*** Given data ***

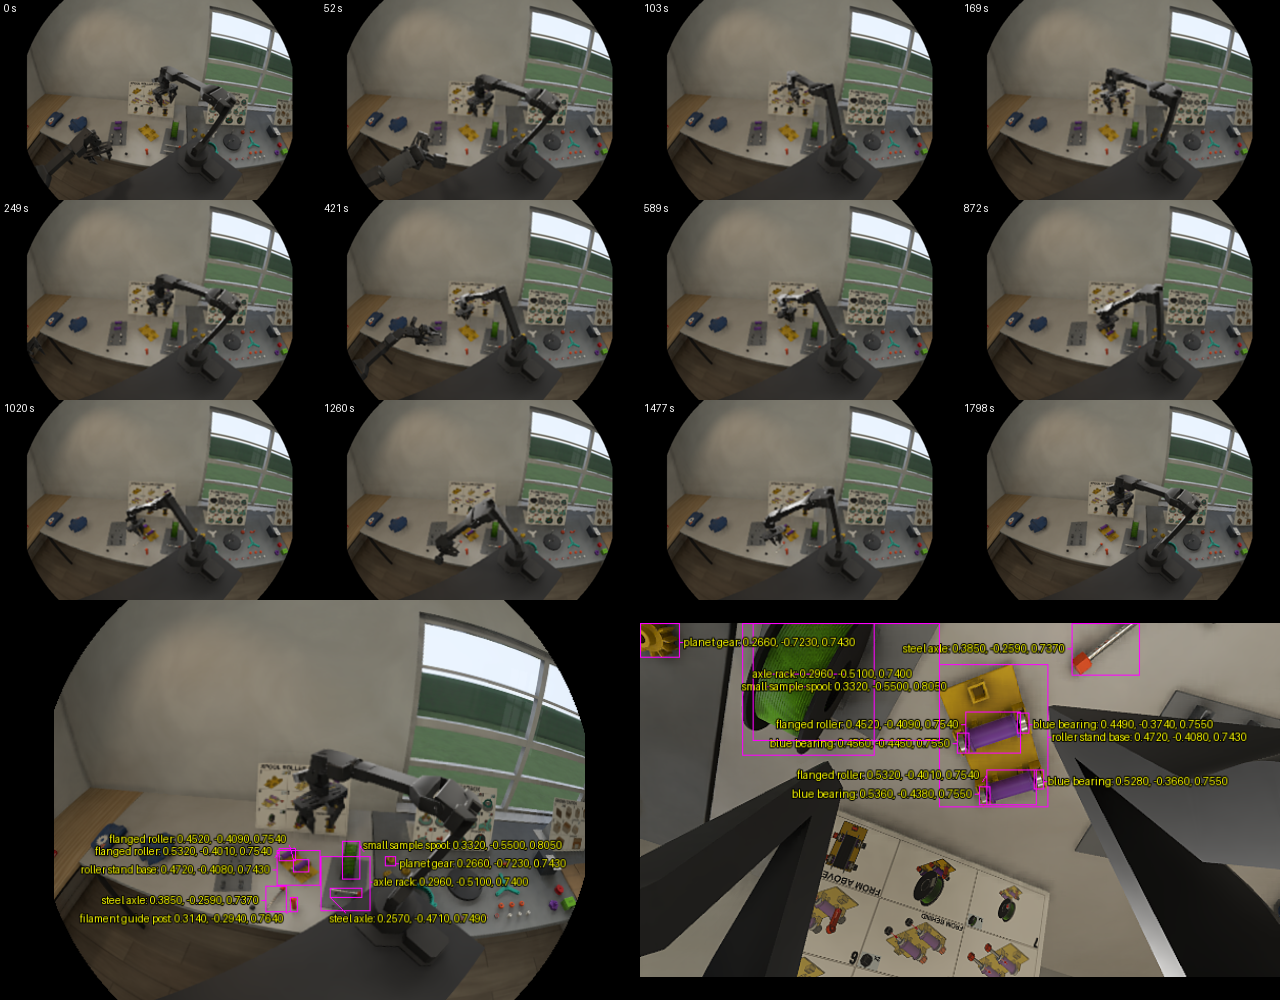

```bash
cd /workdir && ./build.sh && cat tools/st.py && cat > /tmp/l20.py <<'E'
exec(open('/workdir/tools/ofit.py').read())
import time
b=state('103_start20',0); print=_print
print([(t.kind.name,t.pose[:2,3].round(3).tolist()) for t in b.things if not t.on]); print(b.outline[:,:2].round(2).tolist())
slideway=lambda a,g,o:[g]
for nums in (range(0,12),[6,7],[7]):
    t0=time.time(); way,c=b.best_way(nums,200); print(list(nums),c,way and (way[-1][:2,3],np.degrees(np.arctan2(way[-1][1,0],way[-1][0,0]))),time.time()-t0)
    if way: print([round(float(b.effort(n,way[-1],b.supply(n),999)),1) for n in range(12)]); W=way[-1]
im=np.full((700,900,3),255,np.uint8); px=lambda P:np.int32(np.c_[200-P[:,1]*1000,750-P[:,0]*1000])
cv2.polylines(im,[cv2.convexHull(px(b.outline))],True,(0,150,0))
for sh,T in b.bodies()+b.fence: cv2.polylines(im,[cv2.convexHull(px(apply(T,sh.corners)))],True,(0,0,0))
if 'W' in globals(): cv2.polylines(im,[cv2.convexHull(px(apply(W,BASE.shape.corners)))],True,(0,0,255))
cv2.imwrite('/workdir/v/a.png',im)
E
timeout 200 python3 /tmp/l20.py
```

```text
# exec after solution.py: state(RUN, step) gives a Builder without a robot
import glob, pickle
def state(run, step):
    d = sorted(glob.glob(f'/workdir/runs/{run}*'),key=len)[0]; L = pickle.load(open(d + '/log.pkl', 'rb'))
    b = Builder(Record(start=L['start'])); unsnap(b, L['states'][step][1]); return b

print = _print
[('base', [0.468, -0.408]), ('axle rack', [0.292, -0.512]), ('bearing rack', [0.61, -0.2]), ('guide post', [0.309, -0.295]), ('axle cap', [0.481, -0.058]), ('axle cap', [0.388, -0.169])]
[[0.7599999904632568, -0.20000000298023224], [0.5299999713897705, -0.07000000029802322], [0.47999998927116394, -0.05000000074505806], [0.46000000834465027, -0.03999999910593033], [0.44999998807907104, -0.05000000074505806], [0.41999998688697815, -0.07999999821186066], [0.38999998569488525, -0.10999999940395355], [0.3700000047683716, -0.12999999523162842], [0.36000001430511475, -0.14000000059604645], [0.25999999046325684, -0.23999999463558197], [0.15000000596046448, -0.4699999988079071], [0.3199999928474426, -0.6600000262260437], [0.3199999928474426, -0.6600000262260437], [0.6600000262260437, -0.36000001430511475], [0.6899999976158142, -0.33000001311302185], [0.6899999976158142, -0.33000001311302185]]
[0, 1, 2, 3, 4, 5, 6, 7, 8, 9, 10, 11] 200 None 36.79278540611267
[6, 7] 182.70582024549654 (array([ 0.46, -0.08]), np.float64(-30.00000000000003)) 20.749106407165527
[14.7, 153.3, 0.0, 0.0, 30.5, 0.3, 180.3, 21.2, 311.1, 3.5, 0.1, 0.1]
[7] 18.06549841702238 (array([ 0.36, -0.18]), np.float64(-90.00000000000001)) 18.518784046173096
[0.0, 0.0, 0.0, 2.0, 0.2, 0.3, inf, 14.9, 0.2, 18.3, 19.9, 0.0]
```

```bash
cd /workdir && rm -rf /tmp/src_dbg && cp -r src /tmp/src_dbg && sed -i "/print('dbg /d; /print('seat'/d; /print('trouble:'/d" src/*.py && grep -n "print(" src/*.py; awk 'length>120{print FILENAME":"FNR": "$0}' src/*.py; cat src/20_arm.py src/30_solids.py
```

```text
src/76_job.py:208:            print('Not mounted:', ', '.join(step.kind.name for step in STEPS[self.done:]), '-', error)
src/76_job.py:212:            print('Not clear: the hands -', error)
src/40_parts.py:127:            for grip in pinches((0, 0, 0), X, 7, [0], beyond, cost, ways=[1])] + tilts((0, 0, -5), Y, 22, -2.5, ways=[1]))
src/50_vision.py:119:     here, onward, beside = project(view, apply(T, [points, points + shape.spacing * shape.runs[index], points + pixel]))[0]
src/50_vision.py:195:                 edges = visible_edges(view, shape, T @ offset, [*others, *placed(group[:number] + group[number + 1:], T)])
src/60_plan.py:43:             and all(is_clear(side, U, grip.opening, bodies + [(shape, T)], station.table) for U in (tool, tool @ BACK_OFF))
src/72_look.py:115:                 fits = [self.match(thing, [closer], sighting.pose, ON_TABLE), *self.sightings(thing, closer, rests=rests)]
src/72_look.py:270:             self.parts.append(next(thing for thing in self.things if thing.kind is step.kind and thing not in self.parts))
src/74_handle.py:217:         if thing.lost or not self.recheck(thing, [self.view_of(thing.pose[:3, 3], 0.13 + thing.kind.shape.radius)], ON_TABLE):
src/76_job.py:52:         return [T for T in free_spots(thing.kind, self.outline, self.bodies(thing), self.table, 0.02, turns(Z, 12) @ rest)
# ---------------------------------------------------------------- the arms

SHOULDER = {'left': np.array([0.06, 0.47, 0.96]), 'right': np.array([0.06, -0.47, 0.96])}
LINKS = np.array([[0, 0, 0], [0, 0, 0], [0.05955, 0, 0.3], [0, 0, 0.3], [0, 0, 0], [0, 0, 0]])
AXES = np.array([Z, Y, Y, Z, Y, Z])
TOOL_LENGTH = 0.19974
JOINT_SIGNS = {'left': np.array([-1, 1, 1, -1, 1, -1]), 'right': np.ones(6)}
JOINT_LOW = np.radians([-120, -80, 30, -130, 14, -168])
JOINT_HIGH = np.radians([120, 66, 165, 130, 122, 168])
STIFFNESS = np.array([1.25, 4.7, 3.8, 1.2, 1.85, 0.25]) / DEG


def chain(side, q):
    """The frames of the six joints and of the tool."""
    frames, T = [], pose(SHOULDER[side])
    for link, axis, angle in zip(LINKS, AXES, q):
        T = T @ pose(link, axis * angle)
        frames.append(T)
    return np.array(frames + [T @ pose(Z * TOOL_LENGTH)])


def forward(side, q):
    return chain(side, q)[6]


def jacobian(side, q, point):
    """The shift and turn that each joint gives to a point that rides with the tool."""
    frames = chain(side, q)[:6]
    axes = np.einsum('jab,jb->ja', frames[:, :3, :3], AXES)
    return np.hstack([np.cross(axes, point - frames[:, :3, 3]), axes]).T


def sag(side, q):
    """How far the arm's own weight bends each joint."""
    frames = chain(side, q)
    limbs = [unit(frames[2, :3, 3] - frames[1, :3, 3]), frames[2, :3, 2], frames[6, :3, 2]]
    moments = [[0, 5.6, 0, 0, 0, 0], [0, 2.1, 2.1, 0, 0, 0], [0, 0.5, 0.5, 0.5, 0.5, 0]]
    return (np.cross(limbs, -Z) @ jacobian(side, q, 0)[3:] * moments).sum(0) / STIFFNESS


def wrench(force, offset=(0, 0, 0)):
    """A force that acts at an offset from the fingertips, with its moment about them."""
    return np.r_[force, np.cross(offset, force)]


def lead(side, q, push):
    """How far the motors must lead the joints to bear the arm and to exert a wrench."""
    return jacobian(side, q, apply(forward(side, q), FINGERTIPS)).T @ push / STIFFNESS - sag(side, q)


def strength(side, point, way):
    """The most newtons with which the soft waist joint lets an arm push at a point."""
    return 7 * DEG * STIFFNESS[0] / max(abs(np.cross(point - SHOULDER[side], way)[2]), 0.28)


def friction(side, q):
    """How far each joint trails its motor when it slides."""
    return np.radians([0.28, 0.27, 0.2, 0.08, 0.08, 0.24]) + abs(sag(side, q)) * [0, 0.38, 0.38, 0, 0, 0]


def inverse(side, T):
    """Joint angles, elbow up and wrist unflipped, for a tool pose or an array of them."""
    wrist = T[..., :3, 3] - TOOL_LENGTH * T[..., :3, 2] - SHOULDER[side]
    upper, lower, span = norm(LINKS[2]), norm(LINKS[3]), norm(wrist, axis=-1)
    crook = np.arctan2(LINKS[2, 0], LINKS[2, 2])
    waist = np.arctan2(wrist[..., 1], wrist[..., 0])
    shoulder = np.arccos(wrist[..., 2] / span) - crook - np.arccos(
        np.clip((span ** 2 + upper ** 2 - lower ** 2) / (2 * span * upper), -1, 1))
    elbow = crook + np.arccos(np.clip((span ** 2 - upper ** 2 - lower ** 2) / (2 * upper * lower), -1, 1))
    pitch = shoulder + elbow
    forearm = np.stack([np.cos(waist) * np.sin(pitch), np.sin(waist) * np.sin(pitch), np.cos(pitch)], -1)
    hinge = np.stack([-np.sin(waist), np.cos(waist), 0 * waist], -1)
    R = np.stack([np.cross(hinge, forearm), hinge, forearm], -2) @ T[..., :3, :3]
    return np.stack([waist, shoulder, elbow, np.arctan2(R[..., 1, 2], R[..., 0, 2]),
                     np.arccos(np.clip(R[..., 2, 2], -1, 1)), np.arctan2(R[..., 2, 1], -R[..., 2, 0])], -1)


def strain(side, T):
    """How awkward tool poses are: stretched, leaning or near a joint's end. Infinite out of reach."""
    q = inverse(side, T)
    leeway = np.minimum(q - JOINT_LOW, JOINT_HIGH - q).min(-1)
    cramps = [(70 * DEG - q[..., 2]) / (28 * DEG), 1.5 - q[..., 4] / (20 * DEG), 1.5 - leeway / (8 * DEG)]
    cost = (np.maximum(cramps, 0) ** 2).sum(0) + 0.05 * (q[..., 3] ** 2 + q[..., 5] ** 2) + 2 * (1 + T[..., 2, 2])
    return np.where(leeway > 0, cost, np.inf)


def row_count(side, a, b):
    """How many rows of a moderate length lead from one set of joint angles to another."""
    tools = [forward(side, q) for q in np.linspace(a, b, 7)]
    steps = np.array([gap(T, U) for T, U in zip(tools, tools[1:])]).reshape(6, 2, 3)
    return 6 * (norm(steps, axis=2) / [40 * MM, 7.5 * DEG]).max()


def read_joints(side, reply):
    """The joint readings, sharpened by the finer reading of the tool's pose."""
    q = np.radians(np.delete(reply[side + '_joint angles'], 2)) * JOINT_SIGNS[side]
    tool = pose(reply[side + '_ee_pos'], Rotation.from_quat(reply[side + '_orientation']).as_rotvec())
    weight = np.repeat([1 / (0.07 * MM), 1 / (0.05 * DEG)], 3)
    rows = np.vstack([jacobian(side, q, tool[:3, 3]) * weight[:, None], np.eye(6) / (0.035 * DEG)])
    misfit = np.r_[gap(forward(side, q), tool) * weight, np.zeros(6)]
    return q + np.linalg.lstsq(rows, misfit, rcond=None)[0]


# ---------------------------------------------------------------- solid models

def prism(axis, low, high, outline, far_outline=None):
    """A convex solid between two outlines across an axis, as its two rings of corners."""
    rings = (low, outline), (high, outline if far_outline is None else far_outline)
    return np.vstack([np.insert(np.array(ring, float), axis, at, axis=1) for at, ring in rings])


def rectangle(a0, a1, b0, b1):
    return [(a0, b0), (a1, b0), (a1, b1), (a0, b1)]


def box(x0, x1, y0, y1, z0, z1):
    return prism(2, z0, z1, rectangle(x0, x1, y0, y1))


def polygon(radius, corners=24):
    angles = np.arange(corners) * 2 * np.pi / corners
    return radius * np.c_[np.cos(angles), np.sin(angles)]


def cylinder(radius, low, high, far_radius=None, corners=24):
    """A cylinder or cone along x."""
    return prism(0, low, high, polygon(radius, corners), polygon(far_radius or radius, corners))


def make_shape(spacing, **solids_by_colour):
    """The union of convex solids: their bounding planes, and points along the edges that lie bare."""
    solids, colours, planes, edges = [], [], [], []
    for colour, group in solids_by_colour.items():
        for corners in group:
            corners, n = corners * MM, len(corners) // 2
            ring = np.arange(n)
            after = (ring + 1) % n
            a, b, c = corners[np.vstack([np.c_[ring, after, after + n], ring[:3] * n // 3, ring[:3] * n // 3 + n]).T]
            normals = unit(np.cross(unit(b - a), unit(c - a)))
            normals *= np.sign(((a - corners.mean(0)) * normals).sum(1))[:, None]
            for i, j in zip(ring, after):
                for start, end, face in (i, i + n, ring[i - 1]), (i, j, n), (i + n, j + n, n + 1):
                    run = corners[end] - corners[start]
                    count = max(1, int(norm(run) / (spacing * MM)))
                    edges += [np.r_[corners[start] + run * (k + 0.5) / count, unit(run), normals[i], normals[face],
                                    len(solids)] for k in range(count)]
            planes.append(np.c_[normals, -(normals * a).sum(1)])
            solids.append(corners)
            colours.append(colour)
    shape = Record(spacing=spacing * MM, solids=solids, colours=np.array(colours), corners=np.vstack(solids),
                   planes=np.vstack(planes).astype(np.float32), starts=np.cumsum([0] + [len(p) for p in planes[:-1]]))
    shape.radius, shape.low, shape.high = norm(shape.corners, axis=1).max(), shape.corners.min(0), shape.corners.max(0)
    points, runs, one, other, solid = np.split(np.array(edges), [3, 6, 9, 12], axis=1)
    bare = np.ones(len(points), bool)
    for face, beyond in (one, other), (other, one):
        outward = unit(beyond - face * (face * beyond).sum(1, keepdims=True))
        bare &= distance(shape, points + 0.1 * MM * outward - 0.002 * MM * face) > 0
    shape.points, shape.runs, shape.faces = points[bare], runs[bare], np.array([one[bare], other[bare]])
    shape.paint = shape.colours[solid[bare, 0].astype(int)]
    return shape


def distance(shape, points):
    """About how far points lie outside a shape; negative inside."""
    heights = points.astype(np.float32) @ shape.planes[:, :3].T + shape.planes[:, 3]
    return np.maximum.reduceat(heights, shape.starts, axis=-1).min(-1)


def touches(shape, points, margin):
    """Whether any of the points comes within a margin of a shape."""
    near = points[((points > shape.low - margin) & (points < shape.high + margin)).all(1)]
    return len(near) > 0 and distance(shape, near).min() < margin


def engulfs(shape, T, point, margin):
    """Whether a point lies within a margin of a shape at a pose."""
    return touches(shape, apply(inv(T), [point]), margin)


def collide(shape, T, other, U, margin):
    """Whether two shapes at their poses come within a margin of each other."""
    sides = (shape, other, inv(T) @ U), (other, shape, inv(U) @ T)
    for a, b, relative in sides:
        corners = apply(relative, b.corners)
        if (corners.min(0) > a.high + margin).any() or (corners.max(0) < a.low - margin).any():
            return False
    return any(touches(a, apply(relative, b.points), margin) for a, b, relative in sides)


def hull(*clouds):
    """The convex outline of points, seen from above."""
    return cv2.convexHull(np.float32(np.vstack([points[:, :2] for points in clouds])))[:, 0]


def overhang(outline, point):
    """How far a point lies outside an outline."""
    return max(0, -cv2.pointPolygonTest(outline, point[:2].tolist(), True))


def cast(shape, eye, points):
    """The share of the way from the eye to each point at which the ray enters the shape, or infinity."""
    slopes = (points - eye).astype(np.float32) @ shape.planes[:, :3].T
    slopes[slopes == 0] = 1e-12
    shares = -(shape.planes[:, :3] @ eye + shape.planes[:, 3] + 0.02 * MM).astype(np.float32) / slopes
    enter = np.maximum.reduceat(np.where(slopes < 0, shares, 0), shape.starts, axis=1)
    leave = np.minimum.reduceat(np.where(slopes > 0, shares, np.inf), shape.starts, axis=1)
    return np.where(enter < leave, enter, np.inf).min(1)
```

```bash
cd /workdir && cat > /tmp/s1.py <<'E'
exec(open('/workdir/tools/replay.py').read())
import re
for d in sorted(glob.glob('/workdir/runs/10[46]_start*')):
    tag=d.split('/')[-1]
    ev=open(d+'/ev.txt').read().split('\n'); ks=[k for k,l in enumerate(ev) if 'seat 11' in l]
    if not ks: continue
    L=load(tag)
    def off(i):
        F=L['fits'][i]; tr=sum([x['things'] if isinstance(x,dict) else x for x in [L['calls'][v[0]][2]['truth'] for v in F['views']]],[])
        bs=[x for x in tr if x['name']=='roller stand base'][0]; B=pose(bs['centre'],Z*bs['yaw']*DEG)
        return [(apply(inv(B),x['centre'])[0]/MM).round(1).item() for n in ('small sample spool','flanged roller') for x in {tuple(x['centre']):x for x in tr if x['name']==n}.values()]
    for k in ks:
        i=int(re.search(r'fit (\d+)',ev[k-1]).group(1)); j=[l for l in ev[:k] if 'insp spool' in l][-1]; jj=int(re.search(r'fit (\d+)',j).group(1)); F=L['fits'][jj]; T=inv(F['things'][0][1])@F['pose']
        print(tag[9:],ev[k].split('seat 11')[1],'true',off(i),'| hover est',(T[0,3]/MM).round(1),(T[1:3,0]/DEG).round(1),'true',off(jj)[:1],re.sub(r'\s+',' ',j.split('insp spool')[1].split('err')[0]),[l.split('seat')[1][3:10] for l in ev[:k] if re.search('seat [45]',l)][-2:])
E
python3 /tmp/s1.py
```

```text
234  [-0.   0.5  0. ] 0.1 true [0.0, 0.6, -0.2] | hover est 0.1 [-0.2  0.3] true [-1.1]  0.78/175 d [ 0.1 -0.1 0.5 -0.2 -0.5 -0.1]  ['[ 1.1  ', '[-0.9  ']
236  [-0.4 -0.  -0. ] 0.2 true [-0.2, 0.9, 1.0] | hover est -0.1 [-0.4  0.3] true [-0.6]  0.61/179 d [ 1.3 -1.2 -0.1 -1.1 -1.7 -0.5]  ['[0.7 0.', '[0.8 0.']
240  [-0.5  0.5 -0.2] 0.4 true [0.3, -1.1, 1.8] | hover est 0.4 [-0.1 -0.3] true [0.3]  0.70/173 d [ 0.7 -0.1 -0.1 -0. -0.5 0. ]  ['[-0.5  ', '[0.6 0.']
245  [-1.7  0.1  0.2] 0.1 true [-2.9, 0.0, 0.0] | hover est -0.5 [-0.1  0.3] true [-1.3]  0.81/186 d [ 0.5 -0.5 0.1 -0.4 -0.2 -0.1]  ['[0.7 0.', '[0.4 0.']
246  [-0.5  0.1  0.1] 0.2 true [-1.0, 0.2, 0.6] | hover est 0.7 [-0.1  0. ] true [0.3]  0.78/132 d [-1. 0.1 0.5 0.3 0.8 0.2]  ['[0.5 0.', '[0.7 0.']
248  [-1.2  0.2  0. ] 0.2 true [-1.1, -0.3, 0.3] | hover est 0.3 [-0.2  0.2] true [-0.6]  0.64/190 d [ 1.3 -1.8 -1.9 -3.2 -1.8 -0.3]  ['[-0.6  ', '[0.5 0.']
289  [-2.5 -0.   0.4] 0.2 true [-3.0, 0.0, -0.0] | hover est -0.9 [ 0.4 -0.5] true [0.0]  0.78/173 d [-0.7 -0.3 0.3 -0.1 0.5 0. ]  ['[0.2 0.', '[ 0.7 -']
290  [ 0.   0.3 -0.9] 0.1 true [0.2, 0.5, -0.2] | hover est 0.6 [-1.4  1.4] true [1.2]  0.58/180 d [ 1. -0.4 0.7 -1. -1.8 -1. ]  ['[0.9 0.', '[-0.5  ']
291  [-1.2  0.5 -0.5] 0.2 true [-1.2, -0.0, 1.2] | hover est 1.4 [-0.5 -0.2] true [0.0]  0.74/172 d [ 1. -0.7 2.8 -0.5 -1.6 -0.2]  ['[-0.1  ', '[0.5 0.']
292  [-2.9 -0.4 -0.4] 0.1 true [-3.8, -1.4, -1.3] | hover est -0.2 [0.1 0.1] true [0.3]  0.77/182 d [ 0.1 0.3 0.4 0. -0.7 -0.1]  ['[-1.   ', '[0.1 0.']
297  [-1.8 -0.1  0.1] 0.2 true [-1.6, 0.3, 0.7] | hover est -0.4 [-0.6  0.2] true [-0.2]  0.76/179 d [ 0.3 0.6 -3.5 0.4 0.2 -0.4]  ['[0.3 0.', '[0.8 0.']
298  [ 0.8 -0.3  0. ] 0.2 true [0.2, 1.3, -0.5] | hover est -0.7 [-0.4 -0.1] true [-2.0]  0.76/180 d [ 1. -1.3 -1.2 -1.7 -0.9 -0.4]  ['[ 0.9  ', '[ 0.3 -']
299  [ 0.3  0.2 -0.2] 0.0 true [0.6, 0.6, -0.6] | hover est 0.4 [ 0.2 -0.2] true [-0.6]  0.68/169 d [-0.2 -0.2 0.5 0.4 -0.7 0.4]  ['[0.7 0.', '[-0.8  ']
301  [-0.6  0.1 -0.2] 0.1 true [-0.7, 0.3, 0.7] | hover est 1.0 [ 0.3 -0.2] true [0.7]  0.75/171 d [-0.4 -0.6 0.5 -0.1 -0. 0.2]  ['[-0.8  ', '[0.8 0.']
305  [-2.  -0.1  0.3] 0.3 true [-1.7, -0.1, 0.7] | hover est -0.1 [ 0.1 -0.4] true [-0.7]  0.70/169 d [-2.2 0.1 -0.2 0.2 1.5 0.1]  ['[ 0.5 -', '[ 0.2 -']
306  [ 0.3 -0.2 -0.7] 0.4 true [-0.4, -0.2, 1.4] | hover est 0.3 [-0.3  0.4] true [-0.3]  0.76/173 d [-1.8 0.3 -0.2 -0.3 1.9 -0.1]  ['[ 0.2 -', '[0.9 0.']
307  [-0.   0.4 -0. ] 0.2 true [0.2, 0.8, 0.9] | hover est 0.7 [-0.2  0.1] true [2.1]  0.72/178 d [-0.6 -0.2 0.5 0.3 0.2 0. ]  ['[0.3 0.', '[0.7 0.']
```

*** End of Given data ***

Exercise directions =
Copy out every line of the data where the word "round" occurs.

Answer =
print([(t.kind.name,t.pose[:2,3].round(3).tolist()) for t in b.things if not t.on]); print(b.outline[:,:2].round(2).tolist())
    if way: print([round(float(b.effort(n,way[-1],b.supply(n),999)),1) for n in range(12)]); W=way[-1]
        return [(apply(inv(B),x['centre'])[0]/MM).round(1).item() for n in ('small sample spool','flanged roller') for x in {tuple(x['centre']):x for x in tr if x['name']==n}.values()]
        print(tag[9:],ev[k].split('seat 11')[1],'true',off(i),'| hover est',(T[0,3]/MM).round(1),(T[1:3,0]/DEG).round(1),'true',off(jj)[:1],re.sub(r'\s+',' ',j.split('insp spool')[1].split('err')[0]),[l.split('seat')[1][3:10] for l in ev[:k] if re.search('seat [45]',l)][-2:])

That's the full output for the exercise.